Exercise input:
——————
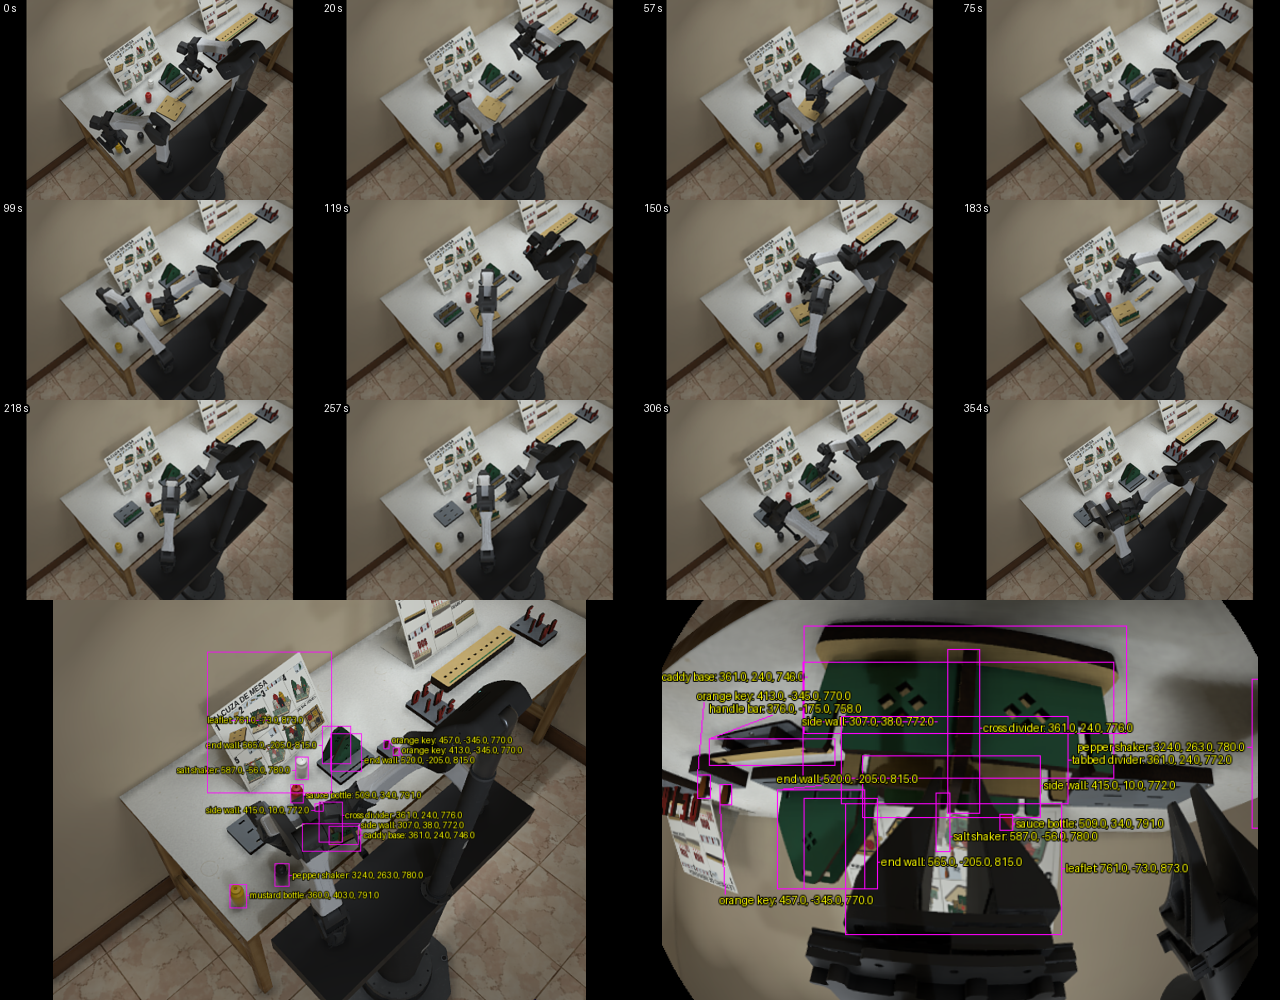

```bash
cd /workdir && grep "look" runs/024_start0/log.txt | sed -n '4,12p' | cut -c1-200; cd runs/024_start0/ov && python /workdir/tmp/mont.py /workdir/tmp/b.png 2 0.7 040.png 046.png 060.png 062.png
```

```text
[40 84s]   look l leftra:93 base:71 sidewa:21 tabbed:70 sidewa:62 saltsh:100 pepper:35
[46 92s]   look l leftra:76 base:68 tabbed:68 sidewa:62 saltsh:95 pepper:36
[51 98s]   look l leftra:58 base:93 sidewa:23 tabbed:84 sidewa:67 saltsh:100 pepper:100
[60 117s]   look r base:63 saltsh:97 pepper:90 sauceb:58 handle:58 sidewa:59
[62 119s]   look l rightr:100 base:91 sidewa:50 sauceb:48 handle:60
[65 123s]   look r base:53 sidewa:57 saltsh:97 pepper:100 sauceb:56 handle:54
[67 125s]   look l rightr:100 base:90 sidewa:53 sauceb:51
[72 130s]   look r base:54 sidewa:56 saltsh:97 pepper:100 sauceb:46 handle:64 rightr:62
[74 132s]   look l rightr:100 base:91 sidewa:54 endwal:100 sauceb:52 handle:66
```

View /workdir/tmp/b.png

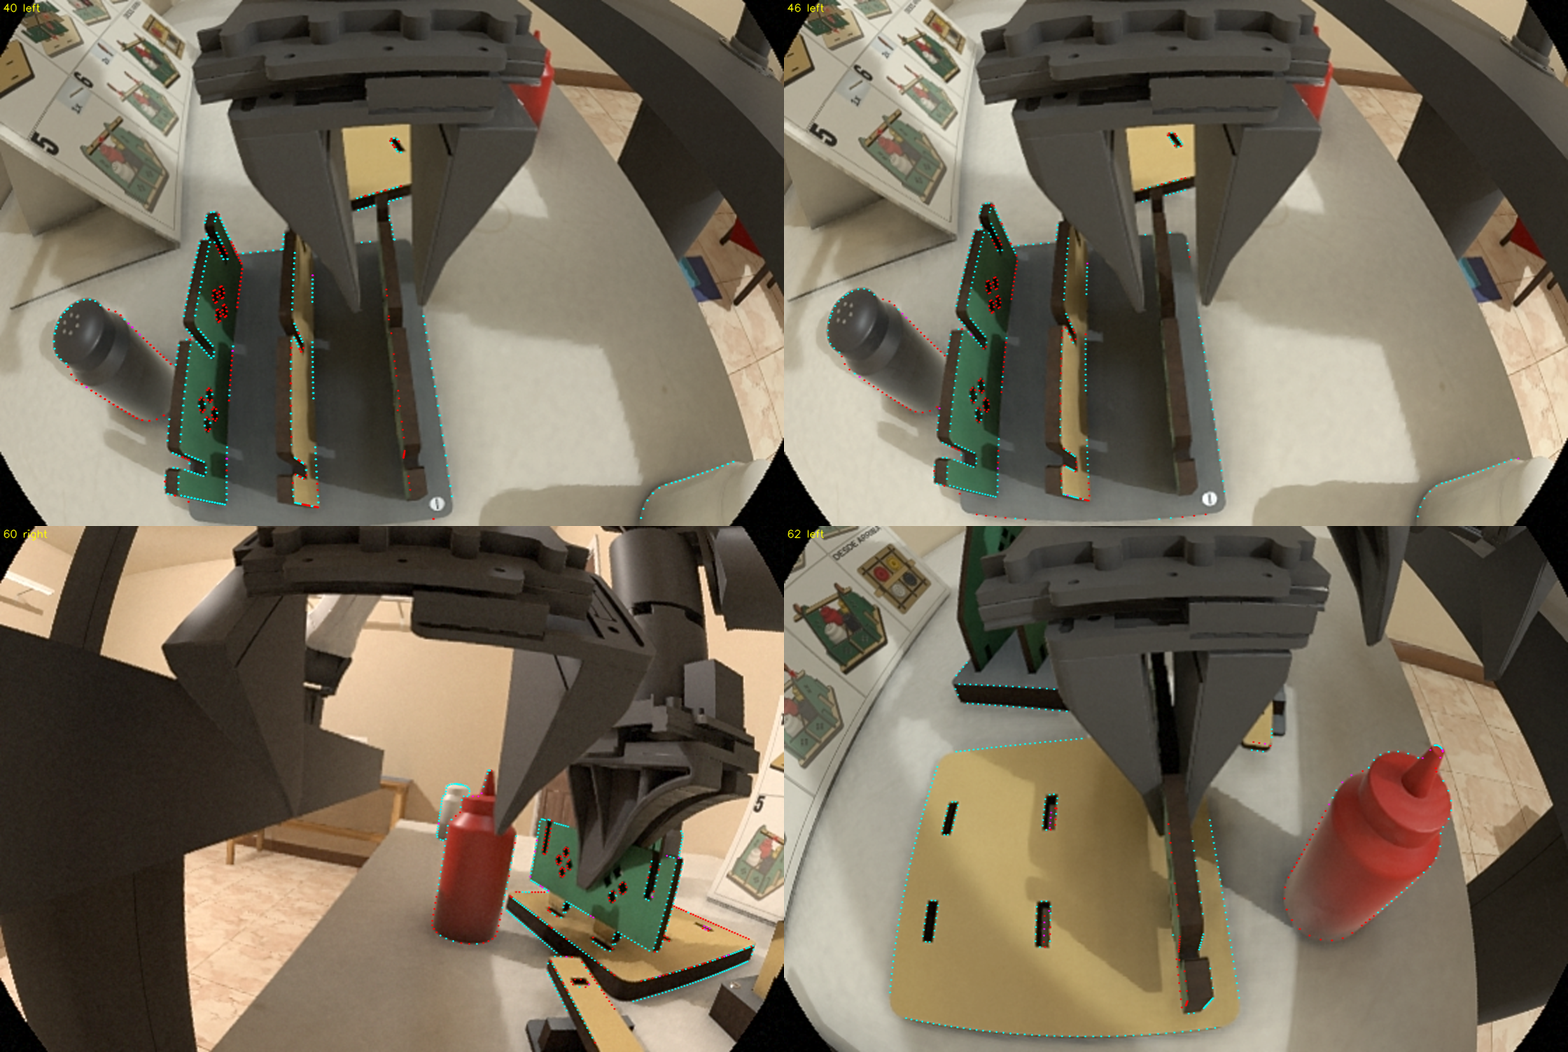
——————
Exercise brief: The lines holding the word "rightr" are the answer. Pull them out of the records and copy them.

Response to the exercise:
[62 119s]   look l rightr:100 base:91 sidewa:50 sauceb:48 handle:60
[67 125s]   look l rightr:100 base:90 sidewa:53 sauceb:51
[72 130s]   look r base:54 sidewa:56 saltsh:97 pepper:100 sauceb:46 handle:64 rightr:62
[74 132s]   look l rightr:100 base:91 sidewa:54 endwal:100 sauceb:52 handle:66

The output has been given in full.